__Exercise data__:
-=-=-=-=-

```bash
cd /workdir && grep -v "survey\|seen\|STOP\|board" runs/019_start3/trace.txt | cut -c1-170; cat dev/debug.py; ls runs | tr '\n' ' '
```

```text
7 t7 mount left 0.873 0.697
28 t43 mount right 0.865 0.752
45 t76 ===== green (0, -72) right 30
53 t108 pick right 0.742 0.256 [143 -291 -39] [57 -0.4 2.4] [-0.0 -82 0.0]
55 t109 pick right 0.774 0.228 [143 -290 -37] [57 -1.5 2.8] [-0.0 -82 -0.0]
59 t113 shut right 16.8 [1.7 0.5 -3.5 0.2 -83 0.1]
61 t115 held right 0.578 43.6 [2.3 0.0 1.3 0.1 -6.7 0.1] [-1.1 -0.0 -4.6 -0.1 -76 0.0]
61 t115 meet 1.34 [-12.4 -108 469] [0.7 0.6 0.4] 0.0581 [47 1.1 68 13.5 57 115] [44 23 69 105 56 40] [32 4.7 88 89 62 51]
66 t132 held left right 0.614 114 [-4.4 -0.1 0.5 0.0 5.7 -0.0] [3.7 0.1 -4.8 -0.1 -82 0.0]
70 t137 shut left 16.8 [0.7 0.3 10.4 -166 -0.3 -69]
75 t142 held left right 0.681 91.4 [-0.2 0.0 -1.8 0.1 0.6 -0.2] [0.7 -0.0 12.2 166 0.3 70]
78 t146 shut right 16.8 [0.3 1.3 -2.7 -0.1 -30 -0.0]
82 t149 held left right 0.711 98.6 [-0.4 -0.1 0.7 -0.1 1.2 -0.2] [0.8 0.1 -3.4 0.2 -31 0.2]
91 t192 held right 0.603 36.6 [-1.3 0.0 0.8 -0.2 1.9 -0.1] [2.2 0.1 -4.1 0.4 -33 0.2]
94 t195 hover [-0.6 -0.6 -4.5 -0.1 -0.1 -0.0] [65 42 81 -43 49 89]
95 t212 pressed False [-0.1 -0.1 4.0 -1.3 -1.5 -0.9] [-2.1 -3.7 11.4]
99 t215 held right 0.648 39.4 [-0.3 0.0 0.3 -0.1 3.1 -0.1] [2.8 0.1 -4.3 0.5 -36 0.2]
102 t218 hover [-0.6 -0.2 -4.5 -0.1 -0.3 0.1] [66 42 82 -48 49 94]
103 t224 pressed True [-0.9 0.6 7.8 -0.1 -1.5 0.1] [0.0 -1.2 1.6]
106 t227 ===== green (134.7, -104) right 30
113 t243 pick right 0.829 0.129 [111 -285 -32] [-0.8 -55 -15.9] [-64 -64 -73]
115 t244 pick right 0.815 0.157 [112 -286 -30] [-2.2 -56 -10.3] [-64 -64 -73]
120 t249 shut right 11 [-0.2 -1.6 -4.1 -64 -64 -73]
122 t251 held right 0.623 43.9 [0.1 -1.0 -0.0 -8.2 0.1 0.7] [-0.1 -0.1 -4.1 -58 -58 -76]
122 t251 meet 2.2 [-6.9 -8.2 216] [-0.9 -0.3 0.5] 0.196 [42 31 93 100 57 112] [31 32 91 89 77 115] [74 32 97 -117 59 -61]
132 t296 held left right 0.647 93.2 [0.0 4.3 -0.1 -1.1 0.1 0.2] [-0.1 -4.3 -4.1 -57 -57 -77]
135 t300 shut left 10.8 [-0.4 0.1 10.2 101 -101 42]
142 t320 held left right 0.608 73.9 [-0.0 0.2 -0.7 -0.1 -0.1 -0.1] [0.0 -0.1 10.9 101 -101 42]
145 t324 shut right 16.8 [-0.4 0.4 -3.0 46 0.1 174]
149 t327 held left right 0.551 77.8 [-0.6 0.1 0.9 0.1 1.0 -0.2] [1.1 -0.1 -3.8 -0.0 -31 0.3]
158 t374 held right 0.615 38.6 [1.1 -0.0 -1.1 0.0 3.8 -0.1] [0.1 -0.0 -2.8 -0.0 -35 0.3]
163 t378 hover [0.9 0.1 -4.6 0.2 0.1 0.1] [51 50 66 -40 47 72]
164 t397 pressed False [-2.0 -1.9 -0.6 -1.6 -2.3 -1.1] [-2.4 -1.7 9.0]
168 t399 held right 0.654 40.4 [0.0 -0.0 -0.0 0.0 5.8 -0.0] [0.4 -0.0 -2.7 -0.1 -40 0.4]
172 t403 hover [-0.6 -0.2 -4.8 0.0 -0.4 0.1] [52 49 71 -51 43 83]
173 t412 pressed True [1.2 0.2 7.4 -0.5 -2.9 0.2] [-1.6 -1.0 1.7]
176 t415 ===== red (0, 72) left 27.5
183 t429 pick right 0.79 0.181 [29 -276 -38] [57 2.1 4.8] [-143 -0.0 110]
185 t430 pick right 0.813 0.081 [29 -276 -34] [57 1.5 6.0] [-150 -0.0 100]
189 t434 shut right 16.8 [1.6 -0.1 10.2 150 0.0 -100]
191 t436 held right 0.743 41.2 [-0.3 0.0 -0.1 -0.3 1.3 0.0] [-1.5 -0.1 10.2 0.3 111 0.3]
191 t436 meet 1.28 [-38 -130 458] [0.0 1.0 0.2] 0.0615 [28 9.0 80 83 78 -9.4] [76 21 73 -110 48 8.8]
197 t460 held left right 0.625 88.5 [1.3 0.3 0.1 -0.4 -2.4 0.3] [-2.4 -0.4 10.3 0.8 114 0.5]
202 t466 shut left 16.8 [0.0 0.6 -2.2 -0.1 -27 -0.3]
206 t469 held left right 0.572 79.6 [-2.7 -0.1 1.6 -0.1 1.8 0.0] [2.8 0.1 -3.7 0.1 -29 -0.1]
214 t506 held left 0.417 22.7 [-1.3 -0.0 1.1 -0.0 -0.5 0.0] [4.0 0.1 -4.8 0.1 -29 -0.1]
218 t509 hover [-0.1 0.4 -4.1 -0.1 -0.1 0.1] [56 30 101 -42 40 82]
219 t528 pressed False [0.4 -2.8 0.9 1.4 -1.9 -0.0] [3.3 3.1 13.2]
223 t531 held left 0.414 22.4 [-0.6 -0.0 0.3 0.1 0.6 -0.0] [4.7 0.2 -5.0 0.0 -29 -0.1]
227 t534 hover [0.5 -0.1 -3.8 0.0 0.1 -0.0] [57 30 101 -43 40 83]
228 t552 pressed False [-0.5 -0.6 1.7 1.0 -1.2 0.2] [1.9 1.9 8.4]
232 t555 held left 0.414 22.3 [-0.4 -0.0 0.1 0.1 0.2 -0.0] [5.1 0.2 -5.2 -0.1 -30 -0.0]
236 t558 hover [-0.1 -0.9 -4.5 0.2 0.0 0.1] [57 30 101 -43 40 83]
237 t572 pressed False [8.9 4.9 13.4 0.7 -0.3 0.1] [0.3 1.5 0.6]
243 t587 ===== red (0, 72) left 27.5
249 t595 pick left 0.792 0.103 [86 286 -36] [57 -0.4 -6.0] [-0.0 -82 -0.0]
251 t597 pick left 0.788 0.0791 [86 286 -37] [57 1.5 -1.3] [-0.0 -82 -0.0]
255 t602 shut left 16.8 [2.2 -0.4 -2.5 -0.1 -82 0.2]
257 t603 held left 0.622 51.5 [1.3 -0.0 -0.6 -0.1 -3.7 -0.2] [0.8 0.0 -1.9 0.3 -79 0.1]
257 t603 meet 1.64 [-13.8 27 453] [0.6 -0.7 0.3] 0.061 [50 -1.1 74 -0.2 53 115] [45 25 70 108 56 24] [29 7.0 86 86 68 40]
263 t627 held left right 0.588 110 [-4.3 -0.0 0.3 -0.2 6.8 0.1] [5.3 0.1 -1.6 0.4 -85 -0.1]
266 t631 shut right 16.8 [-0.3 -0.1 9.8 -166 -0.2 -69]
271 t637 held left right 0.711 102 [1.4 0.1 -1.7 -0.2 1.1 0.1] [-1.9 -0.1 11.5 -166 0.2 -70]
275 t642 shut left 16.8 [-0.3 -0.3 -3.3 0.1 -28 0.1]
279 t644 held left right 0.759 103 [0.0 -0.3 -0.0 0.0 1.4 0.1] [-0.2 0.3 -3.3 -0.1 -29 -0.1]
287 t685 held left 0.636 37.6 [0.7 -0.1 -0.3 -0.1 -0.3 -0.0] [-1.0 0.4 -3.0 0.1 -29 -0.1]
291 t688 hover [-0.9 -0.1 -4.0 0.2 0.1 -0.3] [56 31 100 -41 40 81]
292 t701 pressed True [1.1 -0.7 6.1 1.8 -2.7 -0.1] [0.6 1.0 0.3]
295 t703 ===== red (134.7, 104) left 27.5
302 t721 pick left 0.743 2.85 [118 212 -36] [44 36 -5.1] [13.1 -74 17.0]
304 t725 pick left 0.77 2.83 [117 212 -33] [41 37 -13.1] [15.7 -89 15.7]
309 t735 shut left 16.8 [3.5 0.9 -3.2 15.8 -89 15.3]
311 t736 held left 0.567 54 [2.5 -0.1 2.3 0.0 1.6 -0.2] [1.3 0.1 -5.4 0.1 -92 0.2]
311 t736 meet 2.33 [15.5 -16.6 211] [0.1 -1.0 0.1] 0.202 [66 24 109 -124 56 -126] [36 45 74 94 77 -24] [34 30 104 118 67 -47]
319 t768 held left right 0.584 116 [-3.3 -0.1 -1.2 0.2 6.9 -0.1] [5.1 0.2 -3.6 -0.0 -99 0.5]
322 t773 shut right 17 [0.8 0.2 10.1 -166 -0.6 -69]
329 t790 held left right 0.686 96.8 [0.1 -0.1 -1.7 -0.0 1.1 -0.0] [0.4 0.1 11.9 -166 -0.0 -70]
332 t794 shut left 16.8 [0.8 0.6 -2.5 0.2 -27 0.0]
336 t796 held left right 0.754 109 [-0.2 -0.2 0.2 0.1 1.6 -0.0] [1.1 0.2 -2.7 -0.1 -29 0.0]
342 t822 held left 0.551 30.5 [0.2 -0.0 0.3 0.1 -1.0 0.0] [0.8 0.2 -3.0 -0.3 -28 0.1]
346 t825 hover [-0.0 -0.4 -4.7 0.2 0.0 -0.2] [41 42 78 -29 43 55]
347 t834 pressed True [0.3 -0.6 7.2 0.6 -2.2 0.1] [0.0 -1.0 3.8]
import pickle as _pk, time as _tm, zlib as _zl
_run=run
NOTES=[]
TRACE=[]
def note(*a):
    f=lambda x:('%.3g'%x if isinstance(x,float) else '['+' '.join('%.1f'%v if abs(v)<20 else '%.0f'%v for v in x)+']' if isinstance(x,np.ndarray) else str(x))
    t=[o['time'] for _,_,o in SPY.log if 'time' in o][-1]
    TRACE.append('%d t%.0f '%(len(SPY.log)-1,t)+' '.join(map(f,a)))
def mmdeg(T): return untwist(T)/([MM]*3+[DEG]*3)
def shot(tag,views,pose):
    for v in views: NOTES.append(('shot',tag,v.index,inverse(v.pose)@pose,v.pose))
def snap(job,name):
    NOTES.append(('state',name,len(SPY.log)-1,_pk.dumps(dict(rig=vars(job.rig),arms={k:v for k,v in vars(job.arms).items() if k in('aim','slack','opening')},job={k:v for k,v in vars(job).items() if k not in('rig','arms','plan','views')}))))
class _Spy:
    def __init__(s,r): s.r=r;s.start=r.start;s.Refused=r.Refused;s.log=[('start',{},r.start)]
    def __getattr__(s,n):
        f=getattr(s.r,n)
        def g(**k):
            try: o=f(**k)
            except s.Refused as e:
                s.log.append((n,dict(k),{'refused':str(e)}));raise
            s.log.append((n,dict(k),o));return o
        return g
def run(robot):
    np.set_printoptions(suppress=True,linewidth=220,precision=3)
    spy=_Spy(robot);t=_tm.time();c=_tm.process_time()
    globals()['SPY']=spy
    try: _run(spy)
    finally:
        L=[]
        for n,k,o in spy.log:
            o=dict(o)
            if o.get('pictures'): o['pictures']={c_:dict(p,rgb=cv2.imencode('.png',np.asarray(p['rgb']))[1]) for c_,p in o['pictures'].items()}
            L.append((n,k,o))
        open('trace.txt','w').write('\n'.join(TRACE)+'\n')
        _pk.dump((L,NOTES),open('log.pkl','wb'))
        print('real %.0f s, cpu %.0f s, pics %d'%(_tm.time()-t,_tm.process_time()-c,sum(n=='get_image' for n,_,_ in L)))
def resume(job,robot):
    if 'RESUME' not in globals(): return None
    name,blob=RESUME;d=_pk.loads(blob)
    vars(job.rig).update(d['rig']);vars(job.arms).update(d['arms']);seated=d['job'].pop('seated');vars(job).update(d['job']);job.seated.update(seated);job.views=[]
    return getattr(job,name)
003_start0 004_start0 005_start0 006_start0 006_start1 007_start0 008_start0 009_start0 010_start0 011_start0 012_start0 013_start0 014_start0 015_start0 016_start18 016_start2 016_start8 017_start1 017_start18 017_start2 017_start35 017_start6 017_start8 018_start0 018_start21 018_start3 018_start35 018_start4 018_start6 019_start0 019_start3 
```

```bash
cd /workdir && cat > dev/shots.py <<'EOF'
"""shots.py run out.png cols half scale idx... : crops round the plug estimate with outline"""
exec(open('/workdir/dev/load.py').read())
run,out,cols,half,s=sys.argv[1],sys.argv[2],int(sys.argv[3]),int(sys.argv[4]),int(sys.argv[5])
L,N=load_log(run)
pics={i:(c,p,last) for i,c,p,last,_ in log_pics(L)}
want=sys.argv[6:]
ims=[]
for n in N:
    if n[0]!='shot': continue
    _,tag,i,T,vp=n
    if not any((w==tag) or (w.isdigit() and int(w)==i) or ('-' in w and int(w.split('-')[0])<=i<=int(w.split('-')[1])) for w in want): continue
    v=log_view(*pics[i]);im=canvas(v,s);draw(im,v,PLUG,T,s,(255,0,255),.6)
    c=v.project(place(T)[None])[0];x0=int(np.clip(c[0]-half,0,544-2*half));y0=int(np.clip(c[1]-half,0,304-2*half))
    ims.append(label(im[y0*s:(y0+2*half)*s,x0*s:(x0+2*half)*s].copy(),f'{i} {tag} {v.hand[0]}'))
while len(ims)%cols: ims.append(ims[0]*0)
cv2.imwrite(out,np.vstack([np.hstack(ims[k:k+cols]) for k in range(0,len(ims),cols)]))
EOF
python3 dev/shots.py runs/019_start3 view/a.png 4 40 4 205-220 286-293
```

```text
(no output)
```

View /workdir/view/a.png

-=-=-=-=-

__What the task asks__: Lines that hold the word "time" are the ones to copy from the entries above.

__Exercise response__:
import pickle as _pk, time as _tm, zlib as _zl
    t=[o['time'] for _,_,o in SPY.log if 'time' in o][-1]
    spy=_Spy(robot);t=_tm.time();c=_tm.process_time()
        print('real %.0f s, cpu %.0f s, pics %d'%(_tm.time()-t,_tm.process_time()-c,sum(n=='get_image' for n,_,_ in L)))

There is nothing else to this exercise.